Quick background: my husband and I spent the last few years learning Swedish, pretty casually, two or so hours a week, to intermediate level. So when we got to Norway we could kind of read Norwegian, and sometimes understand it being spoken :) I also put in a bit of time with Duolingo over the summer, and tried to work my way through a book on Norwegian grammar while commuting to and fro for two months. So by the time I started the new job, I had some Norwegian, but not a lot.

At the start of October, a little over two months after emigrating, I start my new job. Right from day one, I consume a lot of Norwegian language at work, because of course everybody is talking and writing in it all the time. Except when they speak to me, obviously. I can make it through some basic interactions, but I quickly run out of words and usually have to drop into English. Everyone is very patient with my mangling of their language.
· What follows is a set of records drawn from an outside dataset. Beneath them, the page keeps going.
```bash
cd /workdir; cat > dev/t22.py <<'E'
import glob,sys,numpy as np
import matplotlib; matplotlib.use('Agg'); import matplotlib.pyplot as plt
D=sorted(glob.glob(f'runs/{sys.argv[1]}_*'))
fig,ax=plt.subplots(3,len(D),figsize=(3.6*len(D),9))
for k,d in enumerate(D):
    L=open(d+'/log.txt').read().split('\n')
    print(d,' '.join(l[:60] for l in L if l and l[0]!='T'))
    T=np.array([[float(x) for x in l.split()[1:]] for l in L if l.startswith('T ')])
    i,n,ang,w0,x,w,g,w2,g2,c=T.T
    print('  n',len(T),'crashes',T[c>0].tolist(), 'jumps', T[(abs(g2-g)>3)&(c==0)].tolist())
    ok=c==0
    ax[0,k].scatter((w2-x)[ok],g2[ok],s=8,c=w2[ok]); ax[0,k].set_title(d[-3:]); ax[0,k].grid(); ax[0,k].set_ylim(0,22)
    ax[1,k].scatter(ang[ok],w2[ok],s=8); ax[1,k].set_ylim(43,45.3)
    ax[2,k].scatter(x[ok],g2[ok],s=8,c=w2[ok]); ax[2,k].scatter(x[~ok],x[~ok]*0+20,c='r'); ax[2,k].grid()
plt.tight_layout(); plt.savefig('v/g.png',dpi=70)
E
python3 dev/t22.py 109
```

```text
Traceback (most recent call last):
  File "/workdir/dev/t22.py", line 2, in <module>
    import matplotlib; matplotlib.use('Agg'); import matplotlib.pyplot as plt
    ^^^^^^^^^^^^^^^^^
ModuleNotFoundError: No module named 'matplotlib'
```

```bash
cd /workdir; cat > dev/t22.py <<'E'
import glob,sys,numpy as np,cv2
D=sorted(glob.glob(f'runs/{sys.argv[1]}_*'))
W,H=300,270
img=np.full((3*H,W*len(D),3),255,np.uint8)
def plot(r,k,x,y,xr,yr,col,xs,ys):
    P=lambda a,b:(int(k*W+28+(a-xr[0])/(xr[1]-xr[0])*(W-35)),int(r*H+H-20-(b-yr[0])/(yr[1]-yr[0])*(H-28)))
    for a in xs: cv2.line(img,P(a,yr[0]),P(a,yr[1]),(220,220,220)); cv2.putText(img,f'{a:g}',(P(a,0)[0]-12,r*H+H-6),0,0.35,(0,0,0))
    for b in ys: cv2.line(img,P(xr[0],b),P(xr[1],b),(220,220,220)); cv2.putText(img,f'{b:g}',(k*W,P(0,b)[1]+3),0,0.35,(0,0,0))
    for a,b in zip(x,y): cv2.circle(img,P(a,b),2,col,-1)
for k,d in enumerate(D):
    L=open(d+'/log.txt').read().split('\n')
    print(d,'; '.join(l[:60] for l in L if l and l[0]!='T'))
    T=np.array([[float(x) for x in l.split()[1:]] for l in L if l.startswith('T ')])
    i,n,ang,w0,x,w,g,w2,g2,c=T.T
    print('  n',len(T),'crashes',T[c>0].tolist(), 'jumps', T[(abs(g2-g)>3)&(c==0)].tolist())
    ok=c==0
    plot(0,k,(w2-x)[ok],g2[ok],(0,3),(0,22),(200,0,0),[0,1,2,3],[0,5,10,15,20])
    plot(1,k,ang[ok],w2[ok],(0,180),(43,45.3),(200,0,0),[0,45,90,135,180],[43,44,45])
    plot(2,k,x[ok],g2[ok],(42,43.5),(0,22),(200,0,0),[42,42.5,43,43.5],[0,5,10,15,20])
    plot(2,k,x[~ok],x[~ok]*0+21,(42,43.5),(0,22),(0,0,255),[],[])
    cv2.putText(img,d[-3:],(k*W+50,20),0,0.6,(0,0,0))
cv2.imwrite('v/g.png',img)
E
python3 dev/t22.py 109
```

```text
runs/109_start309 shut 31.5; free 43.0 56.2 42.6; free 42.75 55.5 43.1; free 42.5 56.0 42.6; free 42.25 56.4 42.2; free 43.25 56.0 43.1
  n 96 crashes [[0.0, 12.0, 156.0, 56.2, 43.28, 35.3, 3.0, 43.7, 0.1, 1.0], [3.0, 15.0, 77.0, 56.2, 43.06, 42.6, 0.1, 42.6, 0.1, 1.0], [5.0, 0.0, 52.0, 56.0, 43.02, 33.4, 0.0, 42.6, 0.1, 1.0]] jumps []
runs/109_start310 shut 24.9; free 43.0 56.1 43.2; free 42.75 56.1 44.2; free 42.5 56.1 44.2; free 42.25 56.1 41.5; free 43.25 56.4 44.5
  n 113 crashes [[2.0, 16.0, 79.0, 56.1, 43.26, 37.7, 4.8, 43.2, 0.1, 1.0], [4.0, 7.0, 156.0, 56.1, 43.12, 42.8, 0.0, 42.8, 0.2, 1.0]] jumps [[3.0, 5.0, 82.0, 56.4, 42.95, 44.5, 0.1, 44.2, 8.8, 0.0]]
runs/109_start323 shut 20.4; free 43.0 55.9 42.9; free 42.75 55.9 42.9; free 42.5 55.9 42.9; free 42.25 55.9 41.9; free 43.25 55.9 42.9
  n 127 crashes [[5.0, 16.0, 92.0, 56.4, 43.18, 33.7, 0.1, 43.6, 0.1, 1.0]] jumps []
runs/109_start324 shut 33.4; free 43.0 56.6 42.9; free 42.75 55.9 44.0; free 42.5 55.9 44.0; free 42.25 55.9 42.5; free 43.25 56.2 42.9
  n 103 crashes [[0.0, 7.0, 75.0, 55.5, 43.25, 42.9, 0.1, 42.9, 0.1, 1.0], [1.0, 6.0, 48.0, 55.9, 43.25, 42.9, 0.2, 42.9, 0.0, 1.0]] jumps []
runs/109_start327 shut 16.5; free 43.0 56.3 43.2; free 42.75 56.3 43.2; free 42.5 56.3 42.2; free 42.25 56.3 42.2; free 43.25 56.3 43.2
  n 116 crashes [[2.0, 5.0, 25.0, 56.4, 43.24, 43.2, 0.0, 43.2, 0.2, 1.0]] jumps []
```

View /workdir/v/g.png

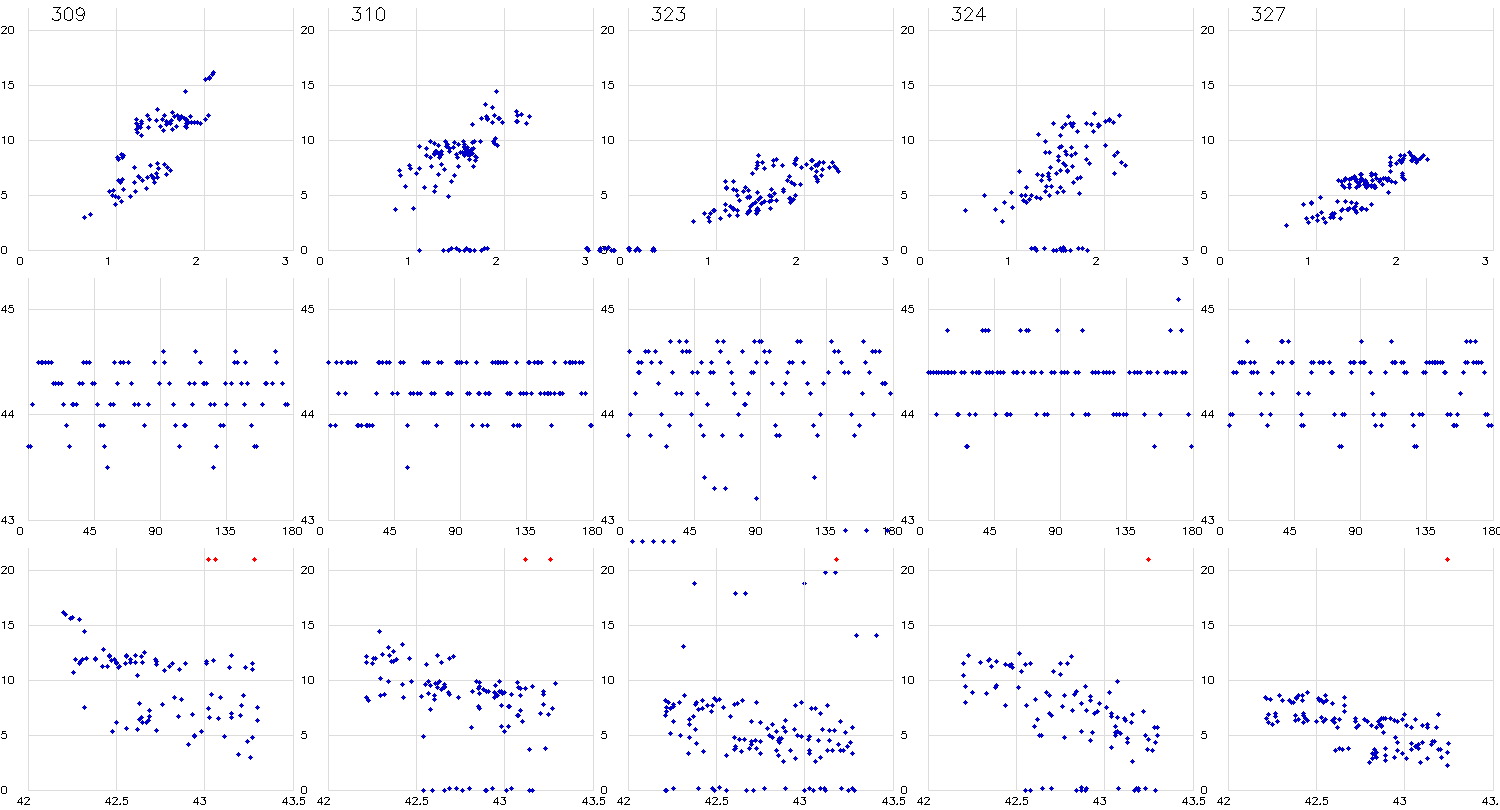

Nevertheless, hearing the language all the time quickly helps me get my ear in — it’s sort of like Swedish but a different set of sounds and rhythms, and of course many of the words are different.

I spend a lot of time just sitting and listening in meetings. At this stage I know very little about the company, the work we’re doing or the clients we’re doing it for, or my colleagues. I speak relatively little; as someone who can be a bit mouthy occasionally, I quite enjoy the enforced change of role. I do a lot of guessing of words from context, maybe a little more than I thought would be possible, but there’s still a lot I have to look up. The best advice I get is from someone who’s made this transition before. He tells me “Don’t let it get away from you. If you realise you’ve lost your grip on what’s happening, ask to switch to English. It’s okay, and it’s better you do that early than leave it too late and be embarrassed that you don’t know what’s going on”. Good advice: in the second week of work I manage the first two hours of a long meeting, then during the third, remembering my friend’s advice, I have to admit defeat and ask to switch, which everyone gracefully does. (My new colleagues are casually bilingual — some speak even more languages. I guess this is entirely unremarkable in Norway, but it knocks the socks off me.)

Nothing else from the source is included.